IMF/WB Debt Plan: Still Failing After All These Years
by Soren Ambrose and Mara Vanderslice
50 Years Is Enough Network & Jubilee USA Network
Adapted from the new policy briefing by the Jubilee USA Network,
"G7 Debt Relief Plan: More Grief Than Relief," available
on the web at <www.j2000usa.org>
and <www.50years.org>.
A report prepared by the World Bank and IMF for the meetings
of their joint Development Committee in April 2002 reveals troubling
failures in the implementation of their six-year-old debt relief
plan. Paul Martin, then Canada's Finance Minister, responded
to this report by calling for a full review of the HIPC program,
and put the subject on the agenda of the G7 Finance Ministers'
meeting in Halifax, June 2002. With Martin's unexpected departure,
the review seems to have falled off the G7 agenda. What is known
is that until the G7 takes decisive action, the international
debt crisis will continue to grow and take millions of lives
as poor countries cut health and other public services to pay
their mounting foreign debts.
"Debt Sustainability"
The report from the IMF and World Bank acknowledges that even
according to its arbitrarily high standard of "debt sustainability"
a debt burden exceeding 150% of the annual value of exports
more than half of the countries in line for HIPC relief
will not attain "sustainability." The report blames
declining prices for agricultural commodities, but for over
a decade critics have complained that the institutions' projections
especially on export earnings are groundlessly
optimistic. Jubilee Research (U.K.) has looked into this tendency
as it plays out in the HIPC program, and found that export earnings
for the first 24 countries in the program was 5.5% in 2001
less than half the World Bank's projection of 11.6%. For the
same countries, the average ratio of debt to exports in 2001
is estimated at 280% nearly twice the level deemed "sustainable"
by the World Bank and IMF. Given that the determination of levels
of debt relief are based on these projections, it should come
as no surprise that the Bank is now finding its program doesn't
do what it promised.
Uganda, the first beneficiary and frequent "poster child"
for the HIPC program, had a ratio of 210% in 2001 according
to the World Bank, and will likely hit 250% for 2002-03. The
institutions will likely accord Uganda its third HIPC benefit
soon, indicating that since 1998 it has slipped back into unsustaina-bility
twice. The Bank wants to fund a large and unwise project in
Uganda, the Bujagali Dam, which could generate significant new
debt. But on June 17, concerns about the project's economic
viability prompted the Bank's Board to delay a decision "indefinitely,"
raising hopes that the dam may be stopped.

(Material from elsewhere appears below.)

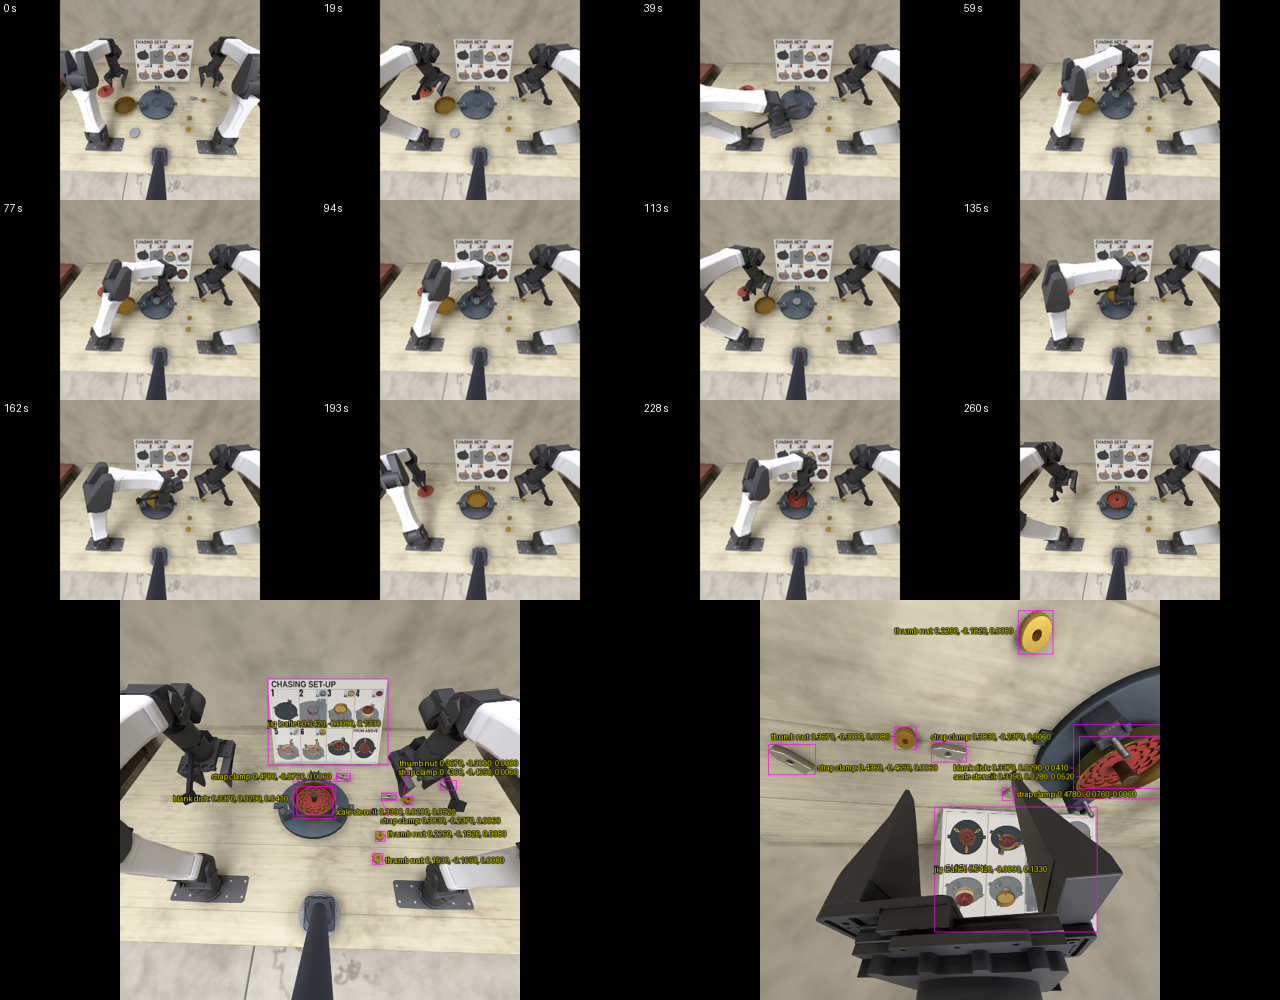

HIPC: Reinforcing the Debt / Structural Adjustment Trap
The IMF has long insisted that countries receiving any funds
be in compliance with an IMF program. The recent HIPC report
reveals that the same standard is being applied, and quite rigorously,
to countries in its debt relief program. That countries with
debt crises are required to sign a loan agreement with the IMF
to get debt relief may seem ironic. Indeed, the dependency built
into the system is reflected in the fact that every country
in the HIPC program has already drawn millions of dollars in
new additional debt from their required IMF loan facility.
"Interim" debt relief, which was added by the 1999
"enhancement" of the HIPC program, is designed to
ease the impact of debt during the period between the determination
that a country is eligible for relief ("decision point")
and its completion of HIPC ("completion point"). The
April report confirms that the IMF will suspend its interim
relief if a country falls "off track" in adhering
to its structural adjustment conditions, or if it simply has
not yet completed negotiations on a new IMF loan agreement.
Whether the relief is denied because of slow privatization processes,
higher-than-predicted budget deficits or because negotiations
for a new program are in progress, the IMF is clearly choosing
to prioritize adherence to technical conditions over programs
that can benefit impoverished people. The impact of any IMF
suspension is magnified by the Paris Club of creditor countries
and its practice of following the IMF's lead.
Three of the nine countries known to have had their debt-relief
process held up Honduras, Burkina Faso, and Zambia
have since gotten back "on track." Three countries
Nicaragua, Gambia, and Guyana remain suspended
because they have yet to conclude a new loan agreement with
the IMF. The other three Malawi, Guinea-Conakry, and
Guinea-Bissau are not receiving relief for a range of
reasons: failure to clear expenditures with the IMF, discrepancies
in financial reports, delays in privatization programs, concerns
about "governance" (a euphemism for corruption), and
poor economic performance (see article on Malawi in this issue
of Economic Justice News).
While the G7 leaders have congratulated themselves for addressing
the debt crisis, people in the Global South have been left watching
the HIPC debt relief plan disintegrate into delays, inadequate
relief and the broken promises of a resolution to the debt crisis.
Meanwhile, debt continues to grow, services continue to be denied,
and people continue to die.
The Jubilee USA Network calls on the G7 meeting in Canada this
month to implement immediate 100% debt cancellation for impoverished
countries without harmful structural adjustment conditions.